Tuesday, May 31, 2011

Product Placement

Seriously. Product placement is important.

Question of the day: So why don’t supermarkets or grocery stores put the same types of foods together. Categories. Taco stuff, Asian stuff. And I do mean everything.

The shells, the refried beans, the meat… everything! . People shop for meals, why not cater to that and make it easier for them to find everything they need. Simplicity for a customer means they will spread the word of your ingenuity.

Think about it.

Thursday, May 26, 2011

The 10 Human Victories

The flip-side of the 10 Human Regrets. I recommend all of you picking up the book “The leader with no Title” by Robin Sharma and putting yourself in the position of the character – it’s profound.

#1. You reach your end full of happiness and fulfillment on realizing that you are all used up-having spent the fullness of your talents, the biggest of your resources, and the best of your potential doing great work and leading a rare-air life.

#2.You reach your end knowing that you played at a standard of concentrated excellence and held yourself to the most impeccable of standards in each thing you did.

#3. You reach your end in noisy celebration for having the boldness of spirit to have regularly confronted your largest fears and realized your highest visions.

#4. You reach your end and recognize that you became the person who built people up versus one who tore people down.

#5. You reach your end with the understanding that while your journey may not always been a smooth one, whenever you get knocked down you instantly got back up-and at all times, never suffered from any lack of optimism.

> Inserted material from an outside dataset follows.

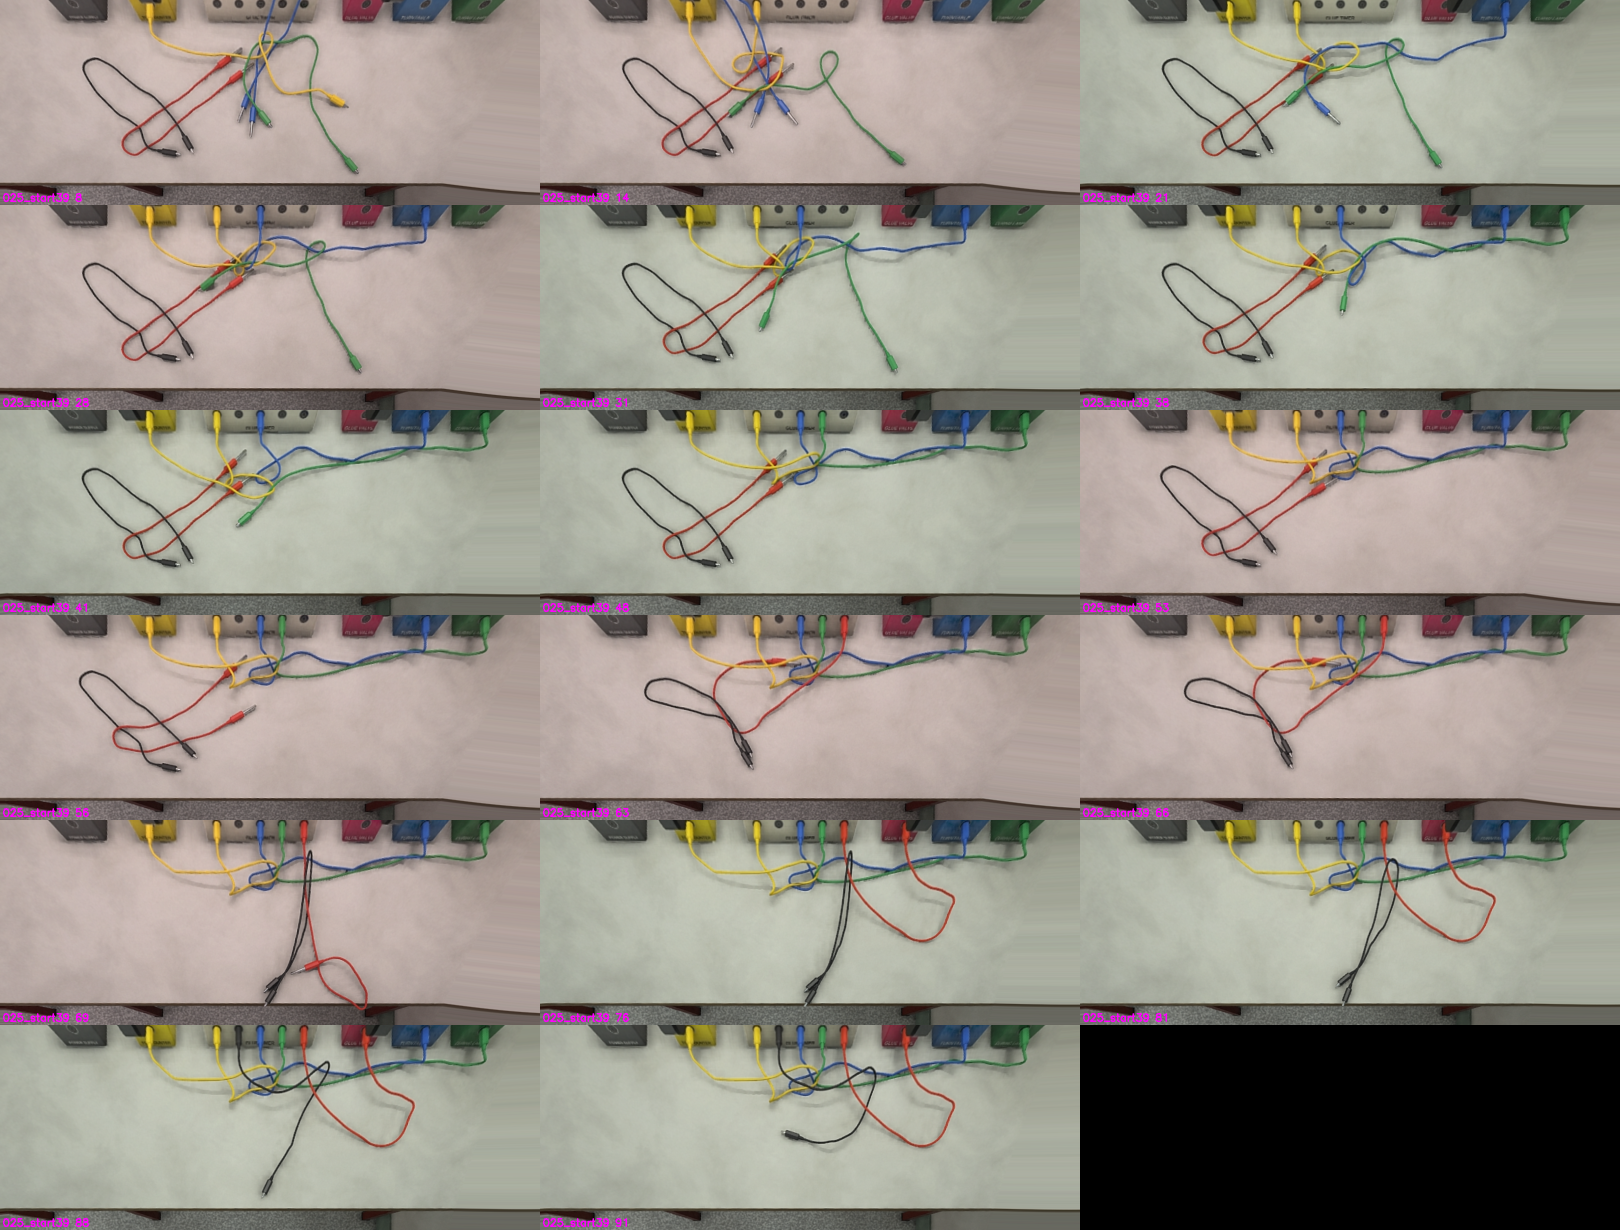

#6. You reach the end and bask in the glory of your phenomenal achievements along with the rich value you have contributed to the lives of the people you were lucky to serve.

#7. You reach the end and value the strong, ethical, inspirational person you grew into.

#8. You reach the end and realize that you were a genuine innovator who blazed new trails instead of following old roads.

#9. You reach your end surrounded with teammates who call you a rockstar, and loved ones who call you a legend.

#10. You reach your end as a true Leader Without a Title, knowing that the great deeds you did will endure long after your death and your life stands as a model of possibility.

Wednesday, May 25, 2011

The 10 Human Regrets

I just started reading a new book I picked up over the weekend called “The leader who had no title” by Robin Sharma.

I haven’t gotten very far, but what i’ve read so far has been profound.

I’d like to share with you the 10 Human Regrets. They are very direct and can be overwhelming – don’t read further if your not prepared to be kicked in the face.

1. You reach your last day with the brilliant song that your life was meant to sing still silent within you.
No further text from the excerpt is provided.